Kedudukan Visum Sebagai Alat Bukti Dalam SPP
@ilustrasi

Kedudukan Visum Sebagai Alat Bukti Dalam SPP

Litigasi - Visum et repertum (VER) adalah laporan tertulis yang dibuat oleh dokter berdasarkan sumpah jabatan mengenai apa yang dilihat atau apa yang diperiksa berdasarkan keilmuannya atas permintaan tertulis dari pihak berwajib untuk kepentingan peradilan.

VER berasal dari bahasa latin, artinya “Apa yang dilihat dan apa yang ditemukan”. Dasar hukum dijadikannya VER sebagai salah satu alat bukti dalam sistem peradilan pidana dapat dilihat pada Pasal 184 Ayat (1) sub b UU No. 8 Tahun 1981 tentang Kitab Undang-Undang Hukum Acara Pidana (KUHAP) yang berbunyi ”Alat bukti yang sah ialah keterangan ahli”.

ads

Pasal 1 butir 28 KUHAP berbunyi keterangan ahli adalah ”Keterangan yang diberikan oleh seseorang yang memiliki keahlian khusus tentang hal yang diperlukan untuk membuat terang suatu perkara pidana guna kepentingan pemeriksaan.” Keterangan saksi ahli dalam tulisan ini adalah saksi ahli forensik sesuai Pasal 179 Ayat (1) KUHAP berbunyi:

Setiap orang yang diminta pendapatnya sebagai ahli kedokteran kehakiman atau ahli lainnya wajib memberikan keterangan ahli demi keadilan.

Wujud saksi ahli forensik terbagi dua. Pertama,  wujud keterangan ahli yang disampaikan langsung didepan persidangan, sebagaimana diatur Pasal 184 Ayat (1) huruf b jo. Pasal 186 KUHAP, dan Kedua, Keterangan seorang ahli secara tertulis diluar persidangan, yang dikualifikasikan sebagai alat bukti surat (Pasal 184 ayat (1) huruf C jo. Pasal 187 KUHAP). Dengan demikian ada dua bentuk kesaksian ahli, yang tertulis diklasifikasikan sebagai alat bukti surat, yaitu visum et repertum (vide Pasal 184 Ayat (1) huruf C jo. Pasal 187 KUHAP.dan yang disampaikan secara lisan didepan persidangan, yang diklasifikasikan sebagai keterangan ahli (vide Pasal 184 Ayat (1) huruf B jo. Pasal 186 KUHAP).

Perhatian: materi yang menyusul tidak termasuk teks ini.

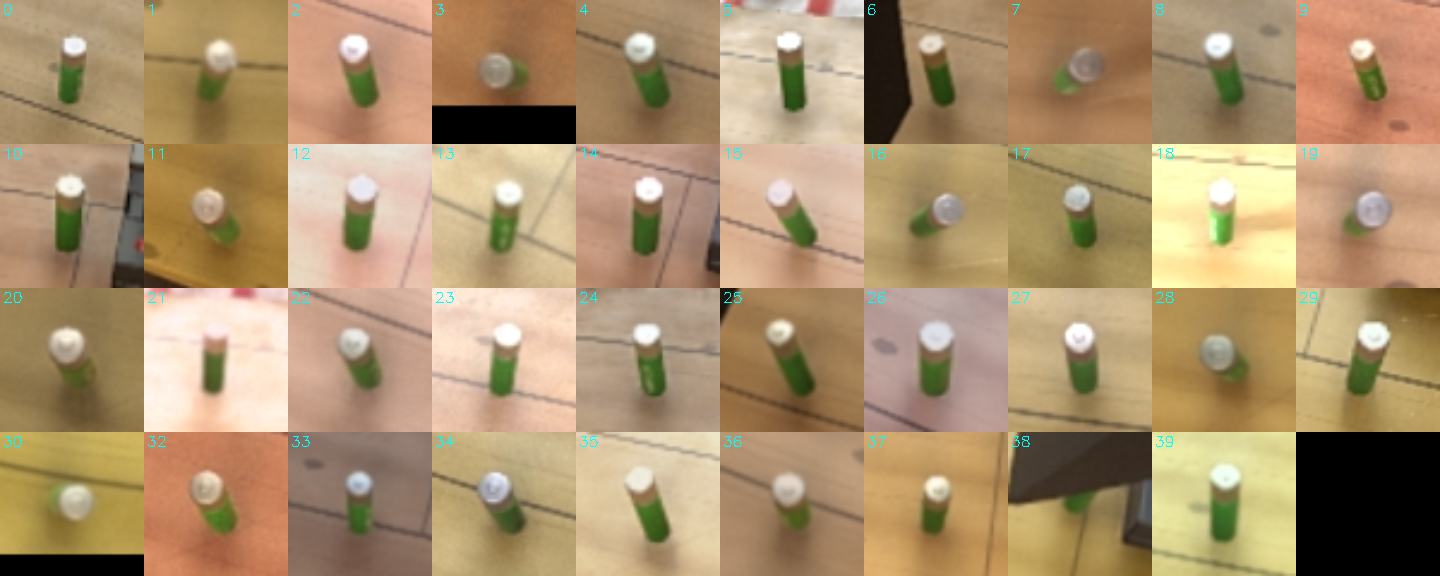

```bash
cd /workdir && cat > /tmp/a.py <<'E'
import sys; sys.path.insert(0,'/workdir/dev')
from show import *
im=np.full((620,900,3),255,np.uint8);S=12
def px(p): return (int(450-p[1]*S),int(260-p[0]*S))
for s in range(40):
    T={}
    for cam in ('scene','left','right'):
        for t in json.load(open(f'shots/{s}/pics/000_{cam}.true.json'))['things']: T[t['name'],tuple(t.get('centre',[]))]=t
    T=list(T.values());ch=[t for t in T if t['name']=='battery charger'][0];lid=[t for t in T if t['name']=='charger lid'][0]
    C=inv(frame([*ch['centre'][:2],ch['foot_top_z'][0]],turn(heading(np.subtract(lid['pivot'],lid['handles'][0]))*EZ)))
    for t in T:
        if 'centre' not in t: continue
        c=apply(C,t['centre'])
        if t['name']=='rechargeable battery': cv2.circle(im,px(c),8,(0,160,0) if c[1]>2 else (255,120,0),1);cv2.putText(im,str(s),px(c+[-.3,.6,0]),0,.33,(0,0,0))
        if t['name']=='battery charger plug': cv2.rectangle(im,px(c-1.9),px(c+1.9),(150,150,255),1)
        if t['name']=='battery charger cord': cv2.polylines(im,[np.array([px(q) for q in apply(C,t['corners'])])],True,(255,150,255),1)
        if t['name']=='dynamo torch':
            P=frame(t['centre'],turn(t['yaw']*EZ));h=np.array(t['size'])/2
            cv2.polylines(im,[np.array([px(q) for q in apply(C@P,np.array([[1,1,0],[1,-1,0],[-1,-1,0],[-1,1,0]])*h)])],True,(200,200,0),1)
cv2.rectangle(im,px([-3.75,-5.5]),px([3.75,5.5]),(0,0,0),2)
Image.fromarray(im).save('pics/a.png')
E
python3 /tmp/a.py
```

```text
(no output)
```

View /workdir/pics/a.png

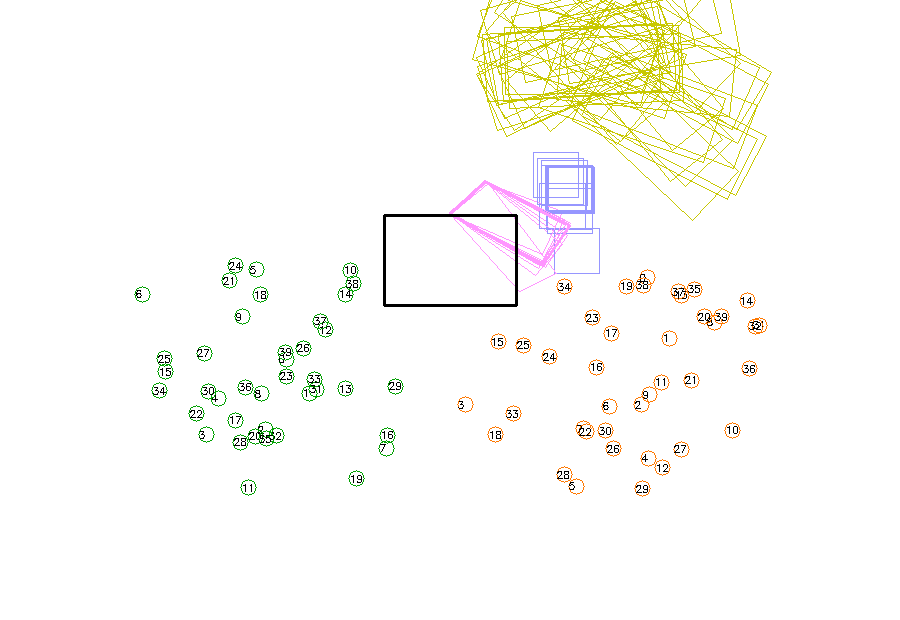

Namun apabila dilihat kedudukan VER sebagai alat bukti dalam SPP terdapat permasalahan mendasar. Hal ini disebabkan Pembuktian Negatif yang diatur dalam Pasal 183 KUHAP yang berbunyi;

ads

Hakim tidak boleh menjatuhkan pidana kepada seseorang kecuali apabila dengan sekurang-kurangnya dua alat bukti yang sah ia memperoleh keyakinan bahwa suatu tindak pidana benar-benar terjadi dan bahwa terdakwalah yang bersalah melakukan.

Artinya walaupaun sudah ada 2 (dua) alat bukti yang cukup, namun lebih dipersyaratkan adanya keyakinan hakim. Kalau hakim tidak percaya terdapat VER tersebut, maka kekuatan VER sebagai alat bukti dalam SPP hanya sebagai instrumen pelengkap. Disisi lain, menurut Romli Atmasasmita dalam bukunya berjudul ”Kapita Selekta Hukum Pidana dan Kriminologi”, mengatakan Pasal 183 KUHAP perlu diamandemen diganti dengan Pembuktian Positif. Hal ini dimungkinkan, untuk mewujudkan SPP yang cepat, sederhana, dan murah. Karena berdasarkan Pembuktian Negatif menyebabkan mekanisme proses peradilan yang berbelit-belit. Sementara disisi lain, yang dipertaruhkan adalah nasib dan hidup seorang terdakwa. Berdasarkan Pembuktian Positif, cukup dipersyaratkan dengan alat-alat bukti. Apabila seseorang terbukti bersalah, berdasarkan alat bukti yang cukup, ia dapat langsung dihukum (AA).